Decomposition of Difficulties in Complex Optimization Problems Using a Bilevel Approach
Ankur Sinha, Dhaval Pujara, Hemant Kumar Singh
TL;DR
The paper addresses the challenge of solving complex optimization problems that exhibit multiple, coexisting difficulties by introducing a bilevel optimization-based decomposition (BOBD). BO BD partitions the problem into an upper-level (handled by an evolutionary algorithm) and a lower-level (solved by a classical method), leveraging mappings that connect the two levels to improve efficiency. A 10-problem test suite, including scalable extensions, demonstrates that BO BD yields feasible, high-quality solutions consistently and often outperforms standalone mathematical programming or evolutionary approaches, especially as problem size grows. The work provides a practical framework for integrating complementary optimization techniques and suggests avenues for automatic, dynamic level classification in future research.
Abstract
Practical optimization problems may contain different kinds of difficulties that are often not tractable if one relies on a particular optimization method.
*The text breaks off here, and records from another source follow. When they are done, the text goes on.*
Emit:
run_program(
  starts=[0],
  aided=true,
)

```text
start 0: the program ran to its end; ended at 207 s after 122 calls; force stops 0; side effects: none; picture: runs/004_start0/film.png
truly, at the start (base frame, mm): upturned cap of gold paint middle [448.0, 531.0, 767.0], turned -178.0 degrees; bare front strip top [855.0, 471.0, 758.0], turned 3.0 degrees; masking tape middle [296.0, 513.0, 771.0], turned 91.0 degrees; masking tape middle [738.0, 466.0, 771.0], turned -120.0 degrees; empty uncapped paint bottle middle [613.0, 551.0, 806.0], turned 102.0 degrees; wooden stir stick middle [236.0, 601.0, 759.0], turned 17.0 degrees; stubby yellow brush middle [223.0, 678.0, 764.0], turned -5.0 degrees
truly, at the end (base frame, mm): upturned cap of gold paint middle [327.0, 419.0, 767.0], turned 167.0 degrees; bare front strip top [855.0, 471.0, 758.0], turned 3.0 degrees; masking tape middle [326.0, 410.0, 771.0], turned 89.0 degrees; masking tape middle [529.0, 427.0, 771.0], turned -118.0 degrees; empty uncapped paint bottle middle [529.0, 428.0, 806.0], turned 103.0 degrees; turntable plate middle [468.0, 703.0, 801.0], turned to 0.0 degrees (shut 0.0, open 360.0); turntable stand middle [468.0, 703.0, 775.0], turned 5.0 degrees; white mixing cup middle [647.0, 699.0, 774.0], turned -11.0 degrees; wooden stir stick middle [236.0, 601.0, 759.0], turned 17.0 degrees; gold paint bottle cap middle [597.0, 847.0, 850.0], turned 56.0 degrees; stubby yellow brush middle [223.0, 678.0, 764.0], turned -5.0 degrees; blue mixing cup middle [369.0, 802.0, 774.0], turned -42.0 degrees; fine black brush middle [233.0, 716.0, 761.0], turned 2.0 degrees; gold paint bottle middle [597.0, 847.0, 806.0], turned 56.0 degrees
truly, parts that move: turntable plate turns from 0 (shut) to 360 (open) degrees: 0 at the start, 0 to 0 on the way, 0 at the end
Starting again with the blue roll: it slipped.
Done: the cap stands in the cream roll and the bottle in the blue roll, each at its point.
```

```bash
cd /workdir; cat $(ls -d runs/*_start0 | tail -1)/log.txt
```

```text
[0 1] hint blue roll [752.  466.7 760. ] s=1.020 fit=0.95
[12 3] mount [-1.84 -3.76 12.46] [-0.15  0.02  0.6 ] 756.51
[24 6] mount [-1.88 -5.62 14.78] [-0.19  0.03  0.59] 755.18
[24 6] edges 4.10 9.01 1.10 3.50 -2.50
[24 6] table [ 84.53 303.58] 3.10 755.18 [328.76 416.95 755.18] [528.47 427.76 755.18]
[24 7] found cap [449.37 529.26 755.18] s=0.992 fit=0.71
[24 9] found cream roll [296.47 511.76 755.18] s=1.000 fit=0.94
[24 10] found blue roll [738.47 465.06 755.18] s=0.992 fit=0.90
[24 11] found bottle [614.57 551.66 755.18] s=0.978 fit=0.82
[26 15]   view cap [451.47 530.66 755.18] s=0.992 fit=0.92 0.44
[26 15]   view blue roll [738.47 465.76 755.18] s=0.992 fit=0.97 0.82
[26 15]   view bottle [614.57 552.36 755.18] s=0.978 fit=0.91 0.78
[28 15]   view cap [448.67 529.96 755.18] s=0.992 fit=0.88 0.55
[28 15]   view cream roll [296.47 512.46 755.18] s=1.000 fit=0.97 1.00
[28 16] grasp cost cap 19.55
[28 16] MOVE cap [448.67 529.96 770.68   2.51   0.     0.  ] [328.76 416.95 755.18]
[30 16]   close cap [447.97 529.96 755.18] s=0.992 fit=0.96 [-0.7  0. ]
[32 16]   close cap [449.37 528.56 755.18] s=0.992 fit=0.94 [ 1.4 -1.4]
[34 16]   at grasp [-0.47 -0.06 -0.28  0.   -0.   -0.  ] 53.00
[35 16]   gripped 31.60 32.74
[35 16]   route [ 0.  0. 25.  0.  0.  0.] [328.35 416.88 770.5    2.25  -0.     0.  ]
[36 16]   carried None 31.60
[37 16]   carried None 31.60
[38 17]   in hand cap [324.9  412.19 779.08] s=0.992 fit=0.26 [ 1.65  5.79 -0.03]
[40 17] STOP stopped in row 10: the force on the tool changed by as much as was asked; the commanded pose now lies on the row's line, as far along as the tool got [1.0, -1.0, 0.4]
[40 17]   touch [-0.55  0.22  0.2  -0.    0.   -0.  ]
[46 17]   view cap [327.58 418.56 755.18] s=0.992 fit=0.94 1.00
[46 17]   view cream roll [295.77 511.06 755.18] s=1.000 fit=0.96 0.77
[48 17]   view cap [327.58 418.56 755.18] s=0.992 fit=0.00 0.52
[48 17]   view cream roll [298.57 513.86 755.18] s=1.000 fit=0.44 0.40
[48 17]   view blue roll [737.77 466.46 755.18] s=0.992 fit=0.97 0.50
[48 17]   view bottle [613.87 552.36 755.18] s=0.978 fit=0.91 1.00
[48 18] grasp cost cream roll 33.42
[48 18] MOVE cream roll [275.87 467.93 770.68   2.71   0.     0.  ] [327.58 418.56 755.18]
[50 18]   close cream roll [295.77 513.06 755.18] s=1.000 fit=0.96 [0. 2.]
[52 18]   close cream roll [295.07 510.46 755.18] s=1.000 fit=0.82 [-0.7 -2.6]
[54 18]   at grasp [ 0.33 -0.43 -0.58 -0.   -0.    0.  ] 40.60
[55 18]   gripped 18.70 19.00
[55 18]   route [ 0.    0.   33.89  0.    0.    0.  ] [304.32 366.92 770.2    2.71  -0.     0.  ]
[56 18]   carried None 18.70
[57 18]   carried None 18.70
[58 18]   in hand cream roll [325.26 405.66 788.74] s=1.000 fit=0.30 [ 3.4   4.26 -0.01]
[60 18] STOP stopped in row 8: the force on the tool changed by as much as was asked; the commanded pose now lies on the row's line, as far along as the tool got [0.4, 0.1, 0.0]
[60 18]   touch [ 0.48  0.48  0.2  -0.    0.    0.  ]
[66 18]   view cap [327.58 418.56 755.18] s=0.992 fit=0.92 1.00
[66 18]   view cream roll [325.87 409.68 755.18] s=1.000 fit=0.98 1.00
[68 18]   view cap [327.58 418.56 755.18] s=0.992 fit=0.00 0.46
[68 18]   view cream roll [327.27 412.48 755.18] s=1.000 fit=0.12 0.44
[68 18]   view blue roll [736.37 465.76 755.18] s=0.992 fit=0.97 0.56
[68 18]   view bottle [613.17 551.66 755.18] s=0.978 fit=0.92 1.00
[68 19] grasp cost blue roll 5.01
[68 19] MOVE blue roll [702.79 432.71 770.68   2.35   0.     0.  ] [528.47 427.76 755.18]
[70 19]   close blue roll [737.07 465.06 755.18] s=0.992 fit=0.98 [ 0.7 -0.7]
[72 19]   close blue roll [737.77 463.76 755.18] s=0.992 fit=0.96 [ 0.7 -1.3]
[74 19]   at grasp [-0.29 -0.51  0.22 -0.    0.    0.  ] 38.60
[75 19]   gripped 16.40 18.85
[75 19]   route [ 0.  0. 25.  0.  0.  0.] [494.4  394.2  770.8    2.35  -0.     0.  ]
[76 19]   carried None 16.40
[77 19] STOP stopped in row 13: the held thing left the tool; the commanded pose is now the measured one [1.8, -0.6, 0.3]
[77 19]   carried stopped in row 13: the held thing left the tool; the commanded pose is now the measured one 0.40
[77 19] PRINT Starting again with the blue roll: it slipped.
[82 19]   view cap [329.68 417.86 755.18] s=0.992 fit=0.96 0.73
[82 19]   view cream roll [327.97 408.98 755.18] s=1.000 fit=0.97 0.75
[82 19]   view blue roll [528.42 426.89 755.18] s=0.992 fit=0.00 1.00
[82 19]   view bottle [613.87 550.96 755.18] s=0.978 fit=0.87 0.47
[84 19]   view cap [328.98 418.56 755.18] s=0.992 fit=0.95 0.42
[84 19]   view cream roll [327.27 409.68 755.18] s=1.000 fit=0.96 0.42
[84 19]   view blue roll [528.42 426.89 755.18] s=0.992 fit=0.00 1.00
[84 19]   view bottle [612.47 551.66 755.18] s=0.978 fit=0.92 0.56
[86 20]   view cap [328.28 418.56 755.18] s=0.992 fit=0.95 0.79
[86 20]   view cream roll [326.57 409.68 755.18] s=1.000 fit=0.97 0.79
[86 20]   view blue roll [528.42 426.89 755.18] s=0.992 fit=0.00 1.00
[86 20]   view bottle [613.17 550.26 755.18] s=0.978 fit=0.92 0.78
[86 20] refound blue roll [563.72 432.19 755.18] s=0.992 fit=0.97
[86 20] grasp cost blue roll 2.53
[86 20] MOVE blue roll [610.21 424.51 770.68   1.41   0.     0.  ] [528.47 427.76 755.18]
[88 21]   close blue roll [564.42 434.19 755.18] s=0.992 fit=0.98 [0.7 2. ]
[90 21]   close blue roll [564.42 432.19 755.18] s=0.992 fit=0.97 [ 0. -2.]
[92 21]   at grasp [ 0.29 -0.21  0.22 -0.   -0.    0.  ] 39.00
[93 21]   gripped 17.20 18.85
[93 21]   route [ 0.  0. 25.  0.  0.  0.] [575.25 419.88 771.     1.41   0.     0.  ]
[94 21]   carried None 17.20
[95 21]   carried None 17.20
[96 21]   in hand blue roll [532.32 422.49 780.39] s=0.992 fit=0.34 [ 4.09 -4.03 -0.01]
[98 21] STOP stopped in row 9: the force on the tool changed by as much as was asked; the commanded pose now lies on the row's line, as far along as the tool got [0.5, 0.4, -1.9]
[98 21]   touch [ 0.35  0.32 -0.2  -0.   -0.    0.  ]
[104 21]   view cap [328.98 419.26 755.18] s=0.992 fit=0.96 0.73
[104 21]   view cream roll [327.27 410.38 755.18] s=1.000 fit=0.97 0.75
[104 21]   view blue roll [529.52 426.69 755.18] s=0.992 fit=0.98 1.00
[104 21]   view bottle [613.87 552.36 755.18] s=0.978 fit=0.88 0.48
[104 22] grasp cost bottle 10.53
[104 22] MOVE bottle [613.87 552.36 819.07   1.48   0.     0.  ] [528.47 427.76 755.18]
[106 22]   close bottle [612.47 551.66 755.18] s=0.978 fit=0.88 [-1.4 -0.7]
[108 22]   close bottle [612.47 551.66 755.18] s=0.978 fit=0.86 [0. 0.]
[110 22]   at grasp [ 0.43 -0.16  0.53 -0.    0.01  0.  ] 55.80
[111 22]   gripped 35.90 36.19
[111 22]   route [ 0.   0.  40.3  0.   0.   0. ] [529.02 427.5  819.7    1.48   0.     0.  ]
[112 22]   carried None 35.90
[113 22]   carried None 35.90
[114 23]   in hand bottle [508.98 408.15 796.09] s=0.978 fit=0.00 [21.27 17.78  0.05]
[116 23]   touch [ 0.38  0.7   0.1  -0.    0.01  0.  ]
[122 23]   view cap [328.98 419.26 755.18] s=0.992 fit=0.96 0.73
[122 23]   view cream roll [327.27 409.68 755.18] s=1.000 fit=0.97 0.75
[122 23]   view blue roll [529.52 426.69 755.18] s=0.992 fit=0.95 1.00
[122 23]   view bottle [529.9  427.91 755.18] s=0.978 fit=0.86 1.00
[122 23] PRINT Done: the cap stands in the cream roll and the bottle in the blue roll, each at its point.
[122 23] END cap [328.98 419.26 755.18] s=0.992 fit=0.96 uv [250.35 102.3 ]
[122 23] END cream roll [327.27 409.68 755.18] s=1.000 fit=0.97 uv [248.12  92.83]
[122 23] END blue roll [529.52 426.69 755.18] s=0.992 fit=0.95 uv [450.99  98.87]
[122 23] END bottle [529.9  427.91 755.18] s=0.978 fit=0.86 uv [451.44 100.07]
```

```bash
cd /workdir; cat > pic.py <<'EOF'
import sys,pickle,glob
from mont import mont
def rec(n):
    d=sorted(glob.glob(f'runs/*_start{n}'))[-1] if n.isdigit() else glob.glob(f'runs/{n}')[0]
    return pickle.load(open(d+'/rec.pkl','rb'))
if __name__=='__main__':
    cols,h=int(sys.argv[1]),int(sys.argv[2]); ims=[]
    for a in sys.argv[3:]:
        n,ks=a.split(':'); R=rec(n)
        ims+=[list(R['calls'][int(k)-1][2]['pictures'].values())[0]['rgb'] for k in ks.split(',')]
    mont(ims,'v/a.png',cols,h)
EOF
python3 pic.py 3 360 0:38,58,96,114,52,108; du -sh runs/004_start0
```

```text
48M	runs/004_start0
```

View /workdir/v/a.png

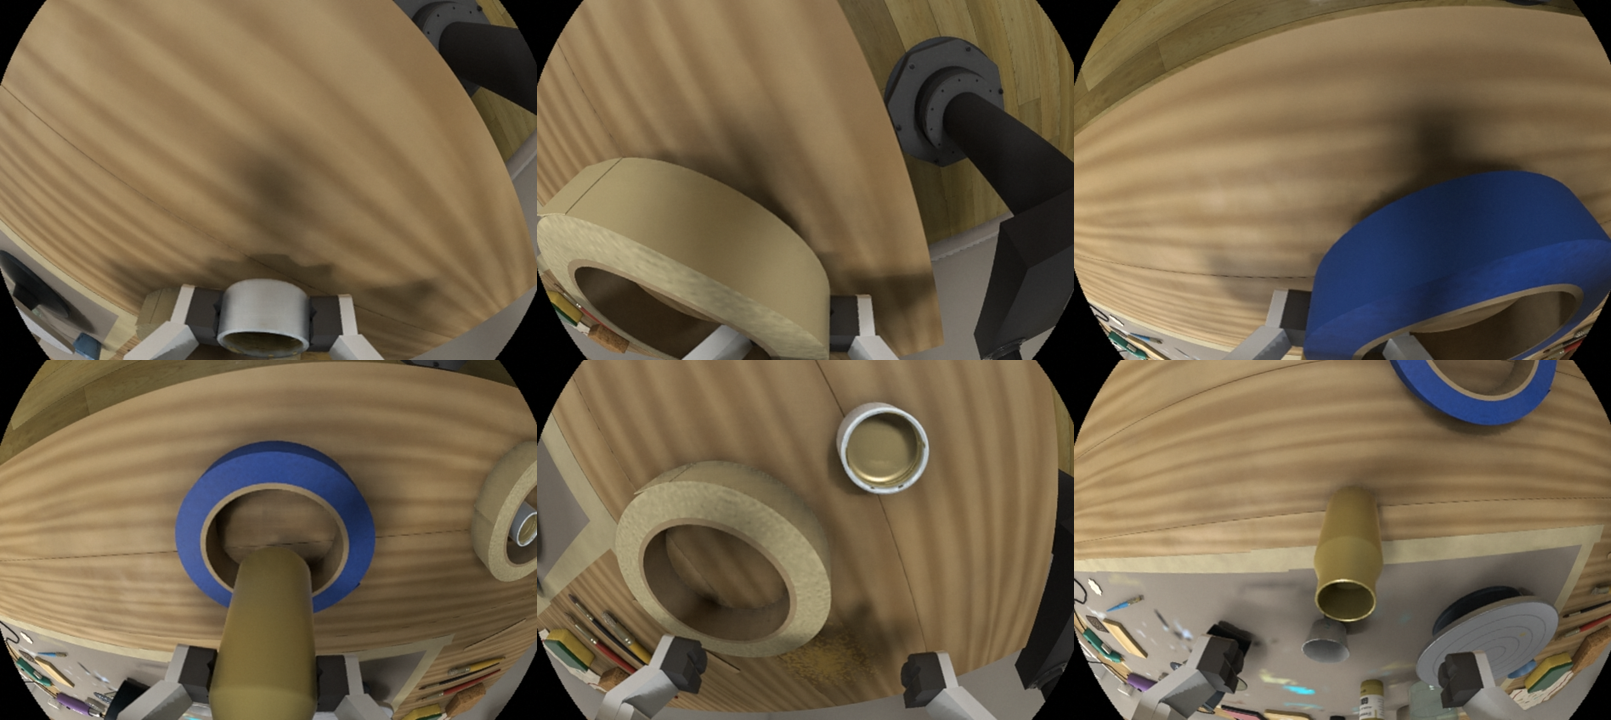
Different optimization approaches offer different strengths that are good at tackling one or more difficulty in an optimization problem. For instance, evolutionary algorithms have a niche in handling complexities like discontinuity, non-differentiability, discreteness and non-convexity. However, evolutionary algorithms may get computationally expensive for mathematically well behaved problems with large number of variables for which classical mathematical programming approaches are better suited. In this paper, we demonstrate a decomposition strategy that allows us to synergistically apply two complementary approaches at the same time on a complex optimization problem. Evolutionary algorithms are useful in this context as their flexibility makes pairing with other solution approaches easy. The decomposition idea is a special case of bilevel optimization that separates the difficulties into two levels and assigns different approaches at each level that is better equipped at handling them. We demonstrate the benefits of the proposed decomposition idea on a wide range of test problems.